Thursday 24 November 2011

What Middletown Reads

I am curious about the hands that books have travelled through. I am sad we no longer have due dates stamped into library books. I liked knowing that the book I had selected had been a popular as a pretty debutante for the first year after it arrived in the library, but had since then sat for twenty forlorn years in its place on the shelf, waiting for me to claim it.

At primary school, I could trace books back through their issue slips - when you're nine, the kids who had moved on to high school become like mythic beings. Taking out a book that they had once read was like a connection to adulthood, a promise that I too would soon don a navy blue uniform and stay on the bus into town after the little kids got off.

Today, I believe most libraries discard borrowers records, as a privacy matter. But one collection of small town American borrowers records - from turn-of-the-19th-century Muncie, Indiana, have been digitised and made available online.

In a terrific article on Slate, John Plotz covers what researchers are digging up from the ledgers:

For example, they discovered that fewer than 38 percent of Muncie patrons were blue-collar, though more than 60 percent of Muncie’s families were blue-collar. They also discovered that blue-collar families were significantly more likely to have multiple library cards than white-collar families. With little spare cash to buy books—and with few forms of affordable daily entertainment—the single book permitted out on each card frequently was not enough for a blue-collar family with several avid readers.

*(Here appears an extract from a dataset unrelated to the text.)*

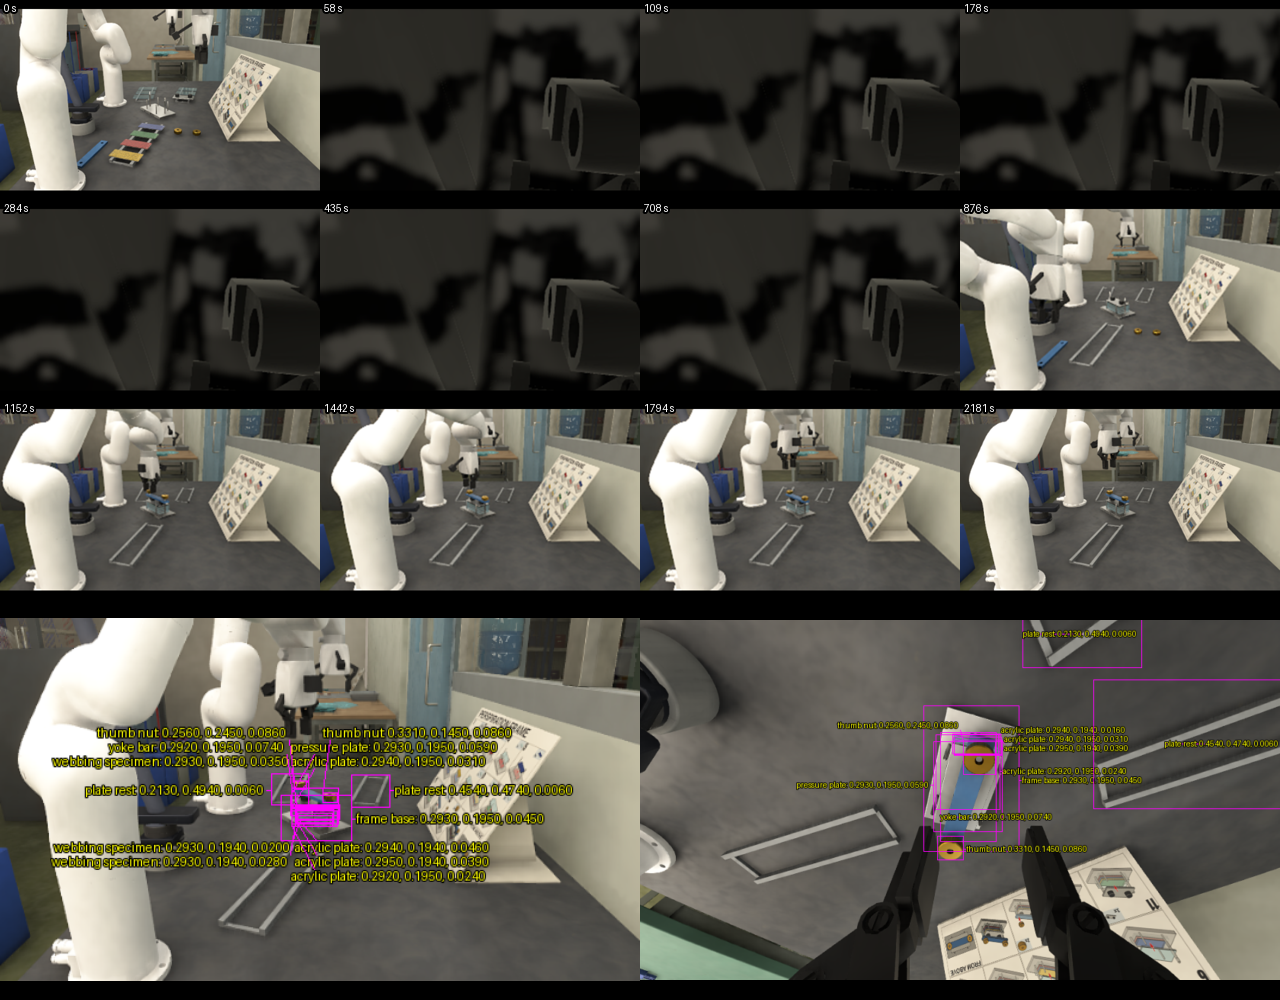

Blue-collar borrowers were also more likely to borrow classics, or older books, while white-collar readers gravitated to the latest fashionable books: Felsenstein and Connolly speculate this may reflect the availability of older books in the houses of wealthier patrons.

Plotz's essay is more than just your typical data crunching+insight.  It's also the story of how he tries to re-live the reading life of Muncie teenager Louis Bloom, and his searching out of Bloom's descendants. It's a lovely and fascinating article, and perfect for a weekend read.